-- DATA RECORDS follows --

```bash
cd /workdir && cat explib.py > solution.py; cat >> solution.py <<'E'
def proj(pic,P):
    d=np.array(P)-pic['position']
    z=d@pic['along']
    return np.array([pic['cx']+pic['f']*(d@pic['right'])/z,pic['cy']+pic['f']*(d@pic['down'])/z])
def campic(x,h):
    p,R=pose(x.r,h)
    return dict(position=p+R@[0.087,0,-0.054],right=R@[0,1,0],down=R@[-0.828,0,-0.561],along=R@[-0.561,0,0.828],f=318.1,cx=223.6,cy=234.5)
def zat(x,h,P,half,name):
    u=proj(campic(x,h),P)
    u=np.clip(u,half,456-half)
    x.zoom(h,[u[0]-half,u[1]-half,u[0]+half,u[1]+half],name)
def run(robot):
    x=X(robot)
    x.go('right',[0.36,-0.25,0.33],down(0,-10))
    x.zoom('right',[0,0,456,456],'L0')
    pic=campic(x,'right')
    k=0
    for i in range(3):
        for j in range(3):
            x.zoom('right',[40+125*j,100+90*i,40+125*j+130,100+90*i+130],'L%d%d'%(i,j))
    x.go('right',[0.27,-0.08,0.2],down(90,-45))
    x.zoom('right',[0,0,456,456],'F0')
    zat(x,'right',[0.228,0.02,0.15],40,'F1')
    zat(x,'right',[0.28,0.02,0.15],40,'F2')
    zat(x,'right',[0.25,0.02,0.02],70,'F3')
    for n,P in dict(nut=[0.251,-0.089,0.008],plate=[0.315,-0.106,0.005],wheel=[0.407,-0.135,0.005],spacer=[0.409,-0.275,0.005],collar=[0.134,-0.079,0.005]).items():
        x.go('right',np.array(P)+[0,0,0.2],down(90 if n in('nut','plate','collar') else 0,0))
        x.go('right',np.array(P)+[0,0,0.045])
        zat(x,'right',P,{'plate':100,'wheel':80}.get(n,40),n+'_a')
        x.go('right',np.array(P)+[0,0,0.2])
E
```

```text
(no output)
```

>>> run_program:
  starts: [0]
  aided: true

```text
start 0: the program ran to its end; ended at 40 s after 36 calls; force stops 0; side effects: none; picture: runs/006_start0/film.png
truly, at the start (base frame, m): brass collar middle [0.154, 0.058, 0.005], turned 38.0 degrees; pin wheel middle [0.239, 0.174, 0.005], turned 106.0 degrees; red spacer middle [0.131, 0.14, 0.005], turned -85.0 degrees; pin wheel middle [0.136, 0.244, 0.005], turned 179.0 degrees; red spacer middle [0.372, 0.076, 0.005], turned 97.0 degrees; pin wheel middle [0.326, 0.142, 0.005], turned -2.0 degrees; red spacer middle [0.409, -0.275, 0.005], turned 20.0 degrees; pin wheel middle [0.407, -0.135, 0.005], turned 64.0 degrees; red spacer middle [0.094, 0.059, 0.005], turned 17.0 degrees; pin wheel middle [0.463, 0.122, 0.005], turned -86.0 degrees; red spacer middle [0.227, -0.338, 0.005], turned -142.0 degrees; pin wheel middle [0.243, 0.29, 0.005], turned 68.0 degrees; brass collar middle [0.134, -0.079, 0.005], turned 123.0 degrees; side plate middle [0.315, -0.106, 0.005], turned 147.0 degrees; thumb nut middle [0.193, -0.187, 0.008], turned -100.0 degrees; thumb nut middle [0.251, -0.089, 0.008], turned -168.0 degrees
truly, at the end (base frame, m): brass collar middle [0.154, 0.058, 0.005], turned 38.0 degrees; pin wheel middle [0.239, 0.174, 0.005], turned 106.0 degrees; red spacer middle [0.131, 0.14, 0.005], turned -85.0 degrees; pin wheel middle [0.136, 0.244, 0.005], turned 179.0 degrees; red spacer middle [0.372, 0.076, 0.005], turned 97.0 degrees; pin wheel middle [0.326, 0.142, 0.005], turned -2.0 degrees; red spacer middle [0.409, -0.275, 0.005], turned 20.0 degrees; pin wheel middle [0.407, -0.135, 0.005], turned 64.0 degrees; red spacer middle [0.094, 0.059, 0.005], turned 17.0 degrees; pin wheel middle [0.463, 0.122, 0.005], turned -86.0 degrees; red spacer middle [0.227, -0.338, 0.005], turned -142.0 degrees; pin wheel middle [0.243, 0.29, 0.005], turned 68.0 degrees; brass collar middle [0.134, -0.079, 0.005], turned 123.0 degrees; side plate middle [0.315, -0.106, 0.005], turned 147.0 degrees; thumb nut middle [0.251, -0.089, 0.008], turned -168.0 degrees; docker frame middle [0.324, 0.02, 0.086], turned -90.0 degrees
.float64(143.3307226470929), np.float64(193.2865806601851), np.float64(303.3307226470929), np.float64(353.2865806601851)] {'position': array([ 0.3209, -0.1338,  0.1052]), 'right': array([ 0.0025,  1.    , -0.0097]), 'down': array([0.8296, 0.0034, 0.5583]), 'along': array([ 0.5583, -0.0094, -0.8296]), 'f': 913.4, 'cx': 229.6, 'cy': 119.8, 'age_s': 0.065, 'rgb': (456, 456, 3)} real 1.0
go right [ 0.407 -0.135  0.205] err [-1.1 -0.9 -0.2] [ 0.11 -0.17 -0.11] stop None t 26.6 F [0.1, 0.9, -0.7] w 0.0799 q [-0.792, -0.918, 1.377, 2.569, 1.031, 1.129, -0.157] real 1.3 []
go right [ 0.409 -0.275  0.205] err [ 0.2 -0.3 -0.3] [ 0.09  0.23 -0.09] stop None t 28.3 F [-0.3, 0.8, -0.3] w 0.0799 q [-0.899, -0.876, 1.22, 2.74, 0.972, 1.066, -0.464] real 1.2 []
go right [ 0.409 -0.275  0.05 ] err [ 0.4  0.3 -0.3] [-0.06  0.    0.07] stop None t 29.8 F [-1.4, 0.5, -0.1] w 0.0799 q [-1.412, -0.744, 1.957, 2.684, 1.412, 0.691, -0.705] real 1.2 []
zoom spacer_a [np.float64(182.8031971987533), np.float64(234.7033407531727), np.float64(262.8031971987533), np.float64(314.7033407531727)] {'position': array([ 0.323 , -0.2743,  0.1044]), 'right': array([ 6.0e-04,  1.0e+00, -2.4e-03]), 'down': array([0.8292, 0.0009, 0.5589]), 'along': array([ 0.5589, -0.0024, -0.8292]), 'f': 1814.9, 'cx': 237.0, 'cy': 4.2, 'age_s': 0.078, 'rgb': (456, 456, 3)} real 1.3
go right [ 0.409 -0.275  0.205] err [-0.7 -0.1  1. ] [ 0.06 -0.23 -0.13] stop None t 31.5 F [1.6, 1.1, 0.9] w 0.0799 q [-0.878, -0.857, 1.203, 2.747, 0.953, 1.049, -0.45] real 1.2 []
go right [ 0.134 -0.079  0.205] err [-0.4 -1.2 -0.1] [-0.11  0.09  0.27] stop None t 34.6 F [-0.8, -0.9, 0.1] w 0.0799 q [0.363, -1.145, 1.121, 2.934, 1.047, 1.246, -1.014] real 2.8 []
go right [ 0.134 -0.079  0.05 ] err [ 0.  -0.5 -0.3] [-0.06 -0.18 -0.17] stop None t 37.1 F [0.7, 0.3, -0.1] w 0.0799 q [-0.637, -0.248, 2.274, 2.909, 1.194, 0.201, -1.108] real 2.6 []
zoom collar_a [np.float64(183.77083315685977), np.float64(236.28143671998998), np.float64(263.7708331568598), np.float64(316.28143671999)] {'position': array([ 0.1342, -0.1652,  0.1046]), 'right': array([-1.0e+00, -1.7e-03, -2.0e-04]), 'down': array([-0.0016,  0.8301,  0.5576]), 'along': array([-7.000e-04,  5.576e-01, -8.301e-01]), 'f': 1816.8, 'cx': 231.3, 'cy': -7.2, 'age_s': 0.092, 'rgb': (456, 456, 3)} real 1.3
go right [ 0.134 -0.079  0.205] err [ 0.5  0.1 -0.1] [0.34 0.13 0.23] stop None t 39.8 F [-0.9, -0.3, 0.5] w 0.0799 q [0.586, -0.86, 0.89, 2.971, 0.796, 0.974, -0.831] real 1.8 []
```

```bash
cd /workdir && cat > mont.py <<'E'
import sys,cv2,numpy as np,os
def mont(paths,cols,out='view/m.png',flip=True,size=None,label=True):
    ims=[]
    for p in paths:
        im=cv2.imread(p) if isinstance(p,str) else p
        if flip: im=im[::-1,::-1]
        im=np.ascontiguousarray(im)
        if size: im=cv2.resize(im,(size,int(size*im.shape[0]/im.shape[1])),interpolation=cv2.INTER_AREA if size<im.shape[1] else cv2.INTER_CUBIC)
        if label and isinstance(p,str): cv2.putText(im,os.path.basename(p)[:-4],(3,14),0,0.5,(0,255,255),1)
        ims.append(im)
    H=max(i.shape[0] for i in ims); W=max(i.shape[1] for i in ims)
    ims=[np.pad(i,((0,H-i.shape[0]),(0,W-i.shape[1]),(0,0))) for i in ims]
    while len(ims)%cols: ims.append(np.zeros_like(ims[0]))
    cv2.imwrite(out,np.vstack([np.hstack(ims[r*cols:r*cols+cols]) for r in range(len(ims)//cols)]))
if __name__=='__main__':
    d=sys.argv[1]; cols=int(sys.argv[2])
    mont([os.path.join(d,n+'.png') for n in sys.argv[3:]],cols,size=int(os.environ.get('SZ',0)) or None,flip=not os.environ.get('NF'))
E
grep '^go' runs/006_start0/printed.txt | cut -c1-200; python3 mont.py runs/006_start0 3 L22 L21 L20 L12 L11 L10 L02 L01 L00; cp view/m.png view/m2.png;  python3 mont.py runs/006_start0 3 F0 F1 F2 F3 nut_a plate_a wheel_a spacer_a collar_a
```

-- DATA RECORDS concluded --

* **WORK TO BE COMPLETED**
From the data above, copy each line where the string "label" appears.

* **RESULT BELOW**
def mont(paths,cols,out='view/m.png',flip=True,size=None,label=True):
        if label and isinstance(p,str): cv2.putText(im,os.path.basename(p)[:-4],(3,14),0,0.5,(0,255,255),1)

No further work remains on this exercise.